Auto, por Guillermo Juan Morado
En el Credo profesamos que “Jesucristo subió a los cielos y está sentado a la derecha de Dios, Padre todopoderoso”. A los cuarenta días de la Resurrección, Cristo, el Hijo de Dios hecho hombre, es elevado y exaltado a la derecha del Padre, entrando su humanidad, de modo irreversible, en la gloria divina. El Señor toma así posesión de la realeza de Dios sobre el mundo, de un Reino que no tendrá fin.
Su misterio pascual no queda recluido en el pasado: “Todo lo que Cristo es y todo lo que hizo y padeció por los hombres participa de la eternidad divina y domina así todos los tiempos y en ellos se mantiene permanentemente presente. El acontecimiento de la Cruz y de la Resurrección permanece y atrae todo hacia la Vida” (Catecismo 1085). Lejos de alejarse de nosotros, por su Ascensión se hace presente de un modo nuevo, con la presencia invisible, pero que todo lo abarca, de Dios.
Jesús exaltado es el Sacerdote celeste, siempre vivo para interceder en nuestro favor (cf Hb7,25). Él, asociando consigo a la Iglesia, es el “centro y el oficiante principal de la liturgia que honra al Padre en los cielos” (Catecismo 662). Celebrando la fe cada domingo, ofreciendo el Santo Sacrificio de la Misa, nosotros, aún peregrinos por este mundo, pregustamos y participamos en aquella liturgia del cielo hasta que, también nosotros, entremos en la gloria de Dios.
Con su Ascensión, Cristo ha inaugurado para el hombre un espacio en Dios: “El ‘cielo’, la palabra cielo no indica un lugar sobre las estrellas, sino algo mucho más osado y sublime: indica a Cristo mismo, la Persona divina que acoge plenamente y para siempre a la humanidad, Aquel en quien Dios y el hombre están inseparablemente unidos para siempre” (Benedicto XVI).

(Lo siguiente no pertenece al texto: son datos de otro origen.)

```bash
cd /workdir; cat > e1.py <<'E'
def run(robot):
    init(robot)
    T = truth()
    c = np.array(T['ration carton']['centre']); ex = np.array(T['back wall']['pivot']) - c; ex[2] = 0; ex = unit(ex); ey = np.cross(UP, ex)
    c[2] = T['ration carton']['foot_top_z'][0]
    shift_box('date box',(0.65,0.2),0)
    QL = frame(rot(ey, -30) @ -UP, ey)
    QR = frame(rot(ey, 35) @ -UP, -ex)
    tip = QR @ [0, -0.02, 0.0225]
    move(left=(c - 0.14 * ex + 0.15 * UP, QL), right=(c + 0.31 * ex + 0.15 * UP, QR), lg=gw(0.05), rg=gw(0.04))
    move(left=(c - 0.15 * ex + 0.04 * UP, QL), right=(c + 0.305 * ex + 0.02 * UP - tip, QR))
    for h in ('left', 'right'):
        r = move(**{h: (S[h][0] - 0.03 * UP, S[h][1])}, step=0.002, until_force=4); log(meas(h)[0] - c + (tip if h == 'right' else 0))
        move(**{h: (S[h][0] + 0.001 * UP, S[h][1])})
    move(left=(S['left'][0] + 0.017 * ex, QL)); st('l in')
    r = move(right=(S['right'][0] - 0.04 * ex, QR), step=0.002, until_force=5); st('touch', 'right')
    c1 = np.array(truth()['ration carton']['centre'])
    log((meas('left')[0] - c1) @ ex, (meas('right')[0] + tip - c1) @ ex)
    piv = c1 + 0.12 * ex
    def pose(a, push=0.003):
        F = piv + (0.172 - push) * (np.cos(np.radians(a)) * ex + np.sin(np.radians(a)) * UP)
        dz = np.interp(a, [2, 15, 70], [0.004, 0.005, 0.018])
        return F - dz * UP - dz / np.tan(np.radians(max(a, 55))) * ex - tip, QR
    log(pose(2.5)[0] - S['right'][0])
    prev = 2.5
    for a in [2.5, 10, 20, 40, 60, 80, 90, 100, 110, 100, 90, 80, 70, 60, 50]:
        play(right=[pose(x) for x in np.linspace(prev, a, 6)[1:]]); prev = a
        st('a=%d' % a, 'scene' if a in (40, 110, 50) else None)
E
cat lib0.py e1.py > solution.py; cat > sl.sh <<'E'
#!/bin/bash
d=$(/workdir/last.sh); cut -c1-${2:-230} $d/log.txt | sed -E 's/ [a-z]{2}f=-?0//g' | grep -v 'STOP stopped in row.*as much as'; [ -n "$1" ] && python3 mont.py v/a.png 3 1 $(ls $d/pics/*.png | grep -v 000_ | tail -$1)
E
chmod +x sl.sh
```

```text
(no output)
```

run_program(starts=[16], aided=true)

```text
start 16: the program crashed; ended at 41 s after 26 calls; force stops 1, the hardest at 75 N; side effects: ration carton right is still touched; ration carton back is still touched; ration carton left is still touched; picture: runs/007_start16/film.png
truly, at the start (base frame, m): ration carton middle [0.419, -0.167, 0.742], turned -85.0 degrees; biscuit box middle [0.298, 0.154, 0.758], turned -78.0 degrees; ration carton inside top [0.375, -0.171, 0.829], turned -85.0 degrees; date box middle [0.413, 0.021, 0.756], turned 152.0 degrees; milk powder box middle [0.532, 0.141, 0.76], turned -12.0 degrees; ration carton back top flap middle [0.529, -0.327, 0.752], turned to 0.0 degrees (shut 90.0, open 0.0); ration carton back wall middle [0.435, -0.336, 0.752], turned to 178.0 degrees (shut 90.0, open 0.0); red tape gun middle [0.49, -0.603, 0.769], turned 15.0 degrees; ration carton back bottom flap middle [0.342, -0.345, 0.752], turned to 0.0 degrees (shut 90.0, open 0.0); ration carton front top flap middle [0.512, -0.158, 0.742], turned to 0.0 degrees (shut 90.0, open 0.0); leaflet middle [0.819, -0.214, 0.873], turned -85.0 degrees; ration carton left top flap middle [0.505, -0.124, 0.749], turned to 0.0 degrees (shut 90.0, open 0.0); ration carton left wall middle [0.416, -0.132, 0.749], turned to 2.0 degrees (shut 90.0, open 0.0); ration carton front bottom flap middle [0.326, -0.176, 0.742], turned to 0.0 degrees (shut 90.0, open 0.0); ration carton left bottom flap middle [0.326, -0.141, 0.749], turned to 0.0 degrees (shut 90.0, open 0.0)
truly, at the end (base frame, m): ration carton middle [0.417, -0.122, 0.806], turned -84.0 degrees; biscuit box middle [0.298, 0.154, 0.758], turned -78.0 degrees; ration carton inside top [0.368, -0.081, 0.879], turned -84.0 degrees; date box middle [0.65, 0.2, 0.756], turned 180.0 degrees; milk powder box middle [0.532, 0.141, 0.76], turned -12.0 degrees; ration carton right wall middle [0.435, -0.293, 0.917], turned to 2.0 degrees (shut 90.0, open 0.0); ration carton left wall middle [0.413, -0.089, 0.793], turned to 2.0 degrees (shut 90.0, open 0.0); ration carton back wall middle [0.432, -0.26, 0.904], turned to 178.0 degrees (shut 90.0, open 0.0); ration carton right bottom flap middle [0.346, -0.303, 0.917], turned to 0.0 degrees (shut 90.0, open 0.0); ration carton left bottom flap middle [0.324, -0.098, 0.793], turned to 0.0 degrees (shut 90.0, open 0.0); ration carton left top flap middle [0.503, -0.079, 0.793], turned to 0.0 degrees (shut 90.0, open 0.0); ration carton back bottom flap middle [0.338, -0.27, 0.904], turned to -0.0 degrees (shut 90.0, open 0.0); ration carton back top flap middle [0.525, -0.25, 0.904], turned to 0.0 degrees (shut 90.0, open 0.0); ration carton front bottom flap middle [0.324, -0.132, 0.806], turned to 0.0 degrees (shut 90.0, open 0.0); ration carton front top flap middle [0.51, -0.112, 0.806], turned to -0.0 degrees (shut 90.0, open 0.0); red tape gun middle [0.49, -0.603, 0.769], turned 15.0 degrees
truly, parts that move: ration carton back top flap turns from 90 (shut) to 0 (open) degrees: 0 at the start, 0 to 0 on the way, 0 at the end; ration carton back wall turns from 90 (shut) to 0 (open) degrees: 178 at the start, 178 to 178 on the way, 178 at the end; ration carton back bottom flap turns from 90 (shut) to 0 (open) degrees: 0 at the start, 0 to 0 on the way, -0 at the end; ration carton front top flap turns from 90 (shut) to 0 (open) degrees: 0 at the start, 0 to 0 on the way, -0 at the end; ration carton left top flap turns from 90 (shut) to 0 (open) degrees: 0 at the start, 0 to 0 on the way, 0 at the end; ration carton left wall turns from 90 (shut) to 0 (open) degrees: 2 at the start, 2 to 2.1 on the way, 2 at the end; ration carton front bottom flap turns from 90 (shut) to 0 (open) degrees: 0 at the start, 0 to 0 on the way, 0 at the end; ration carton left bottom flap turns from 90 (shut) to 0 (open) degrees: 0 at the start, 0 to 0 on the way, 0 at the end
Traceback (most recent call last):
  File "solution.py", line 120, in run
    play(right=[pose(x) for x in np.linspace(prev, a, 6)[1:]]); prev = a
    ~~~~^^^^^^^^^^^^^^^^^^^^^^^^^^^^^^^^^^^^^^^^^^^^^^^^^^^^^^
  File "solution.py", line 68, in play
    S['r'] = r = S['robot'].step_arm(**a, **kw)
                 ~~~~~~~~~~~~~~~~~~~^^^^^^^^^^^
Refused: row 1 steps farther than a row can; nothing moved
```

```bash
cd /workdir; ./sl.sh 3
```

En la medida en que nos acerquemos a Jesús y entremos en comunión con Él – mediante la fe, los sacramentos y la entrega de la propia vida – nos estaremos acercando al cielo.
El Señor anuncia el Don del Espíritu Santo, la fuerza que nos permitirá ser sus testigos en medio del mundo, viviendo “la ardiente esperanza de seguirlo en su reino”, de entrar también nosotros, para siempre en la gloria de Dios. Como escribe San Juan Crisóstomo: “Pero dirás: ¿a mí en qué me interesa? Pues tú serás igualmente llevado a los cielos, porque tu cuerpo es de la misma naturaleza que el cuerpo de Jesucristo. Tu cuerpo, pues, será tan ágil, que podrá atravesar los espacios; porque así como la cabeza, es el cuerpo; como el principio, así el fin. Véase cómo fuimos honrados por este principio. El hombre era la clase más ínfima de las creaturas racionales, pero los pies se hicieron semejantes a la cabeza, fueron encumbrados en una torre real por virtud de Jesucristo, su cabeza”.
“Los pies se hicieron semejantes a la cabeza”. Este es el destino de esperanza, de plenitud, de gloria, que Dios ha preparado para nosotros. Los pies somos cada uno de nosotros, es la humanidad entera, llamada a formar parte de la Iglesia, del Cuerpo del cual Cristo es la Cabeza (cf Ef 1,17-23). La figura y modelo de la Iglesia, de esa humanidad nueva que, en virtud de Cristo, ha entrado en la gloria de Dios es la Santísima Virgen María. Ella está, con su cuerpo y con su alma, en el cielo; totalmente unida a su Hijo, asociada a su realeza y a su intercesión.